Любовь Сергеевна познакомила Мухину со своими друзьями, «русскими сезаннистами» — Кончаловским, Машковым, Фальком, Лентуловым. Объединенные «потребностью пойти в атаку против старой живописи», они организовали группу «Бубновый валет», переживавшую своего рода период «бури и натиска». Конструировали и обобщали форму цветом, настойчиво подчеркивали свое восхищение «плотью жизни», вещностью. «Не копировать природу, не подражать ей, а настойчиво искать в ней характерного, не задумываясь даже перед изменением видимого, если этого требует художественный замысел», — звали они.

Внимательно вслушиваясь, впитывая в себя все, что говорили Юон, Попова, «бубнововалетцы», Вера Игнатьевна одновременно открывала для себя и другой мир, в который она входила уже одна, без Поповой, — мир скульптуры.
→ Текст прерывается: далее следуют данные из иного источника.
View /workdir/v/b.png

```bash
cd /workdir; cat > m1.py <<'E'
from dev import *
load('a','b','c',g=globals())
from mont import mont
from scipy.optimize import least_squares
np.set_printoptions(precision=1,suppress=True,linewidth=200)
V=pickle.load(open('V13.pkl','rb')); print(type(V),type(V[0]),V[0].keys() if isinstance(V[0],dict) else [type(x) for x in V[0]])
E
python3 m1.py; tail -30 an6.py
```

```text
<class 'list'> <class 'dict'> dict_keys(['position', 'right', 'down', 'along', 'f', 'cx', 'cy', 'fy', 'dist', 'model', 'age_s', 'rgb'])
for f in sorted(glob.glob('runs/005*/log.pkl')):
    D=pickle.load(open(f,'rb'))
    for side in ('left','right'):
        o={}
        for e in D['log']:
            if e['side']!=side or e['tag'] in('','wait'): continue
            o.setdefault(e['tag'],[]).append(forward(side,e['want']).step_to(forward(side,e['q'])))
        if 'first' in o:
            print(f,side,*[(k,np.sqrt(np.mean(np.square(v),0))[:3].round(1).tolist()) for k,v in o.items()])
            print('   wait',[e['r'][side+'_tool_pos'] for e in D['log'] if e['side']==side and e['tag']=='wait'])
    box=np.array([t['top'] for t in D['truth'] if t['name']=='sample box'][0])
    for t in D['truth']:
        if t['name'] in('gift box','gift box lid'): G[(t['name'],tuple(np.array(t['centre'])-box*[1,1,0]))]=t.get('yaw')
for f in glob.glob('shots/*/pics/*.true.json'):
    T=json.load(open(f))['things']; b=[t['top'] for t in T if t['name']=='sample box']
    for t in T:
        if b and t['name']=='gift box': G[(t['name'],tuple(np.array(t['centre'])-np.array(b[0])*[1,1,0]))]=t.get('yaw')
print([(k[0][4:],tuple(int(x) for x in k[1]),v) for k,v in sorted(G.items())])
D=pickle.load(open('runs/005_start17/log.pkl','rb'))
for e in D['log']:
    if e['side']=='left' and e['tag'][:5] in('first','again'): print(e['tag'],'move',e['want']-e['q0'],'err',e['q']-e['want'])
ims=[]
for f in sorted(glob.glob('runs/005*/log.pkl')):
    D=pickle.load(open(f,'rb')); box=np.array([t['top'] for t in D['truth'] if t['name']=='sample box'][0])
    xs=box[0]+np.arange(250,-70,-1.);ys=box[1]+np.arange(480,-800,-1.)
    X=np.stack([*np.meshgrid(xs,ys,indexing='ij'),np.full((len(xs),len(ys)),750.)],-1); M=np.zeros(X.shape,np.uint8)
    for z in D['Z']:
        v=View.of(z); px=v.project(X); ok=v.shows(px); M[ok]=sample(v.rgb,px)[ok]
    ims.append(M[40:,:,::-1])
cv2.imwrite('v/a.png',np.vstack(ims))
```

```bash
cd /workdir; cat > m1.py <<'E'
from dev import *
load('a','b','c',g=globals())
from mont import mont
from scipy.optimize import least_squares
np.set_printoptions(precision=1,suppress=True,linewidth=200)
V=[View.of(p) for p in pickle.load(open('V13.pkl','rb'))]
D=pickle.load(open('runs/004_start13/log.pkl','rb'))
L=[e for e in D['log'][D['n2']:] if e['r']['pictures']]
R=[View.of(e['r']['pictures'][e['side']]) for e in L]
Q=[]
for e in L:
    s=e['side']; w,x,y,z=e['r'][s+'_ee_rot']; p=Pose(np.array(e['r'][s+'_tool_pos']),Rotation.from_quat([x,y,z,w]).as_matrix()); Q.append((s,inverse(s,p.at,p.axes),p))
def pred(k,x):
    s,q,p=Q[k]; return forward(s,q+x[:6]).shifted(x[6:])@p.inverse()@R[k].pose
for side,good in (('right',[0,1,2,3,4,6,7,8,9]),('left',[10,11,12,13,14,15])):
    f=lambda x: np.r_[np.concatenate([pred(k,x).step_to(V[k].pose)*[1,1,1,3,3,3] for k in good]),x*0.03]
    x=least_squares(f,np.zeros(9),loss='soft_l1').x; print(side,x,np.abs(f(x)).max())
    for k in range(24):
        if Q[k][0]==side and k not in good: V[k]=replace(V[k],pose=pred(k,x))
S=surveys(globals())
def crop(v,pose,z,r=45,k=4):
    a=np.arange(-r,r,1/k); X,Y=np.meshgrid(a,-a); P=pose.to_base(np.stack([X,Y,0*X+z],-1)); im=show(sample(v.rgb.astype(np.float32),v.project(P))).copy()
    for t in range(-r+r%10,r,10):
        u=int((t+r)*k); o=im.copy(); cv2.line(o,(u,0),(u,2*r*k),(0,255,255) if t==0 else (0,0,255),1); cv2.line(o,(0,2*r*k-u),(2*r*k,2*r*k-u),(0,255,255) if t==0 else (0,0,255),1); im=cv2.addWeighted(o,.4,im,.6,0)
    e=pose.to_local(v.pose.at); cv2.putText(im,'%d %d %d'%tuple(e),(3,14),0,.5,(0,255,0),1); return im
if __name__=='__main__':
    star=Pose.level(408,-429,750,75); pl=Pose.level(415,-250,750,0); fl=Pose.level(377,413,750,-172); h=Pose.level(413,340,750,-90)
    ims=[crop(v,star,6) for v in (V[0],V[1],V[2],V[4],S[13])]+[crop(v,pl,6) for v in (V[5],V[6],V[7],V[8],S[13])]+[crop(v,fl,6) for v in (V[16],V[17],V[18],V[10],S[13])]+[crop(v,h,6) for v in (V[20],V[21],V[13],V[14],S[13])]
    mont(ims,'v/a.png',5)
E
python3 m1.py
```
Скульптура все чаще и равноправнее появлялась на выставках, привлекая не только разнообразием экспонируемых произведений, но и множественностью используемых мастерами материалов: художники рубили в камне, ваяли в мраморе, резали в дереве, отливали в бронзе, работали в фарфоре, в майолике.

Этот взлет казался тем более стремительным, что начался совсем недавно, на рубеже века, с приездом в Россию Паоло Трубецкого. Он первый заговорил о «масс женераль», большой форме, о необходимости видеть не только модель, но и окружающее ее пространство. Первый выступил против воцарившихся во второй половине XIX века академизма и сентиментальности (впоследствии, восхищаясь энергической выразительностью Растрелли, умной наблюдательностью и праздничной репрезентативностью Шубина, элегическим пафосом Мартоса, из мастеров этого периода Мухина отметит только Антокольского, Опекушина и Микешина). Портреты и жанровые композиции Трубецкого (памятник Александру III Вере Игнатьевне в те дни видеть не пришлось) поражали непринужденностью поз, точностью тонко наблюденных движений и вместе с тем были бесконечно далеки от натурализма. Он лепил не просто Левитана, но Левитана-художника, красивого, изящного, артистичного. Гибкая, текучая поверхность его скульптур, с широкими вольными мазками, звучными контрастами света и тени, казалось, хранила жизненное тепло, но под ней всегда чувствовался крепкий, надежный костяк объемной формы.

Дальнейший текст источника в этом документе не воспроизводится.